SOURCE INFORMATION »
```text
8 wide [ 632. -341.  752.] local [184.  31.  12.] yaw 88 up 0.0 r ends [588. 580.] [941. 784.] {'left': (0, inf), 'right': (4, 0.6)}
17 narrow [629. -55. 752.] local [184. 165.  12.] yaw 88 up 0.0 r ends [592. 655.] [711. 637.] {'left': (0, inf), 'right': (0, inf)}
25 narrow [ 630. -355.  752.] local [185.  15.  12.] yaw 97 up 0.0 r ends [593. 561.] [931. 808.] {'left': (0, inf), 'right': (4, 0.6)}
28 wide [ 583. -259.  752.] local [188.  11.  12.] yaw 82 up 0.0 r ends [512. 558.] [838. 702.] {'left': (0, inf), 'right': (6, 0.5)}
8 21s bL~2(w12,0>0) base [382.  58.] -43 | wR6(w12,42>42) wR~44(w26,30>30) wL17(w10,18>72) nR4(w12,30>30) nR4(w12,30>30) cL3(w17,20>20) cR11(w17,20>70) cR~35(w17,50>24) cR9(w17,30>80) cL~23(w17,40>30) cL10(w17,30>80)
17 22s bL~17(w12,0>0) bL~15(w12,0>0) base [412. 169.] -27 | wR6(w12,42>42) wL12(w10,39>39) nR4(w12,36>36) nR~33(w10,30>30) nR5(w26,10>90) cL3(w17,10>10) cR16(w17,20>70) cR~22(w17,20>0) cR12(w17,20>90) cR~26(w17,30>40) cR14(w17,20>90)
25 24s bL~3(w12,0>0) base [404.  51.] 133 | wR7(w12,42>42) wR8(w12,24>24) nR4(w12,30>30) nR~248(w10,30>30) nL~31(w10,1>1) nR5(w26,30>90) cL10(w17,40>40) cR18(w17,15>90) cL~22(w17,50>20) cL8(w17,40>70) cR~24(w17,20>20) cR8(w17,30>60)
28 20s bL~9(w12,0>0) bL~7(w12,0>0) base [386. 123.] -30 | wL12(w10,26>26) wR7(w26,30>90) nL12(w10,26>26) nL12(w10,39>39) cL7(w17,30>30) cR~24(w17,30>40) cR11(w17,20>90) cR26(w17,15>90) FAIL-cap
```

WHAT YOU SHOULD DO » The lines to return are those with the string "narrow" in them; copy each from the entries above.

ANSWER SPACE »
17 narrow [629. -55. 752.] local [184. 165.  12.] yaw 88 up 0.0 r ends [592. 655.] [711. 637.] {'left': (0, inf), 'right': (0, inf)}
25 narrow [ 630. -355.  752.] local [185.  15.  12.] yaw 97 up 0.0 r ends [593. 561.] [931. 808.] {'left': (0, inf), 'right': (4, 0.6)}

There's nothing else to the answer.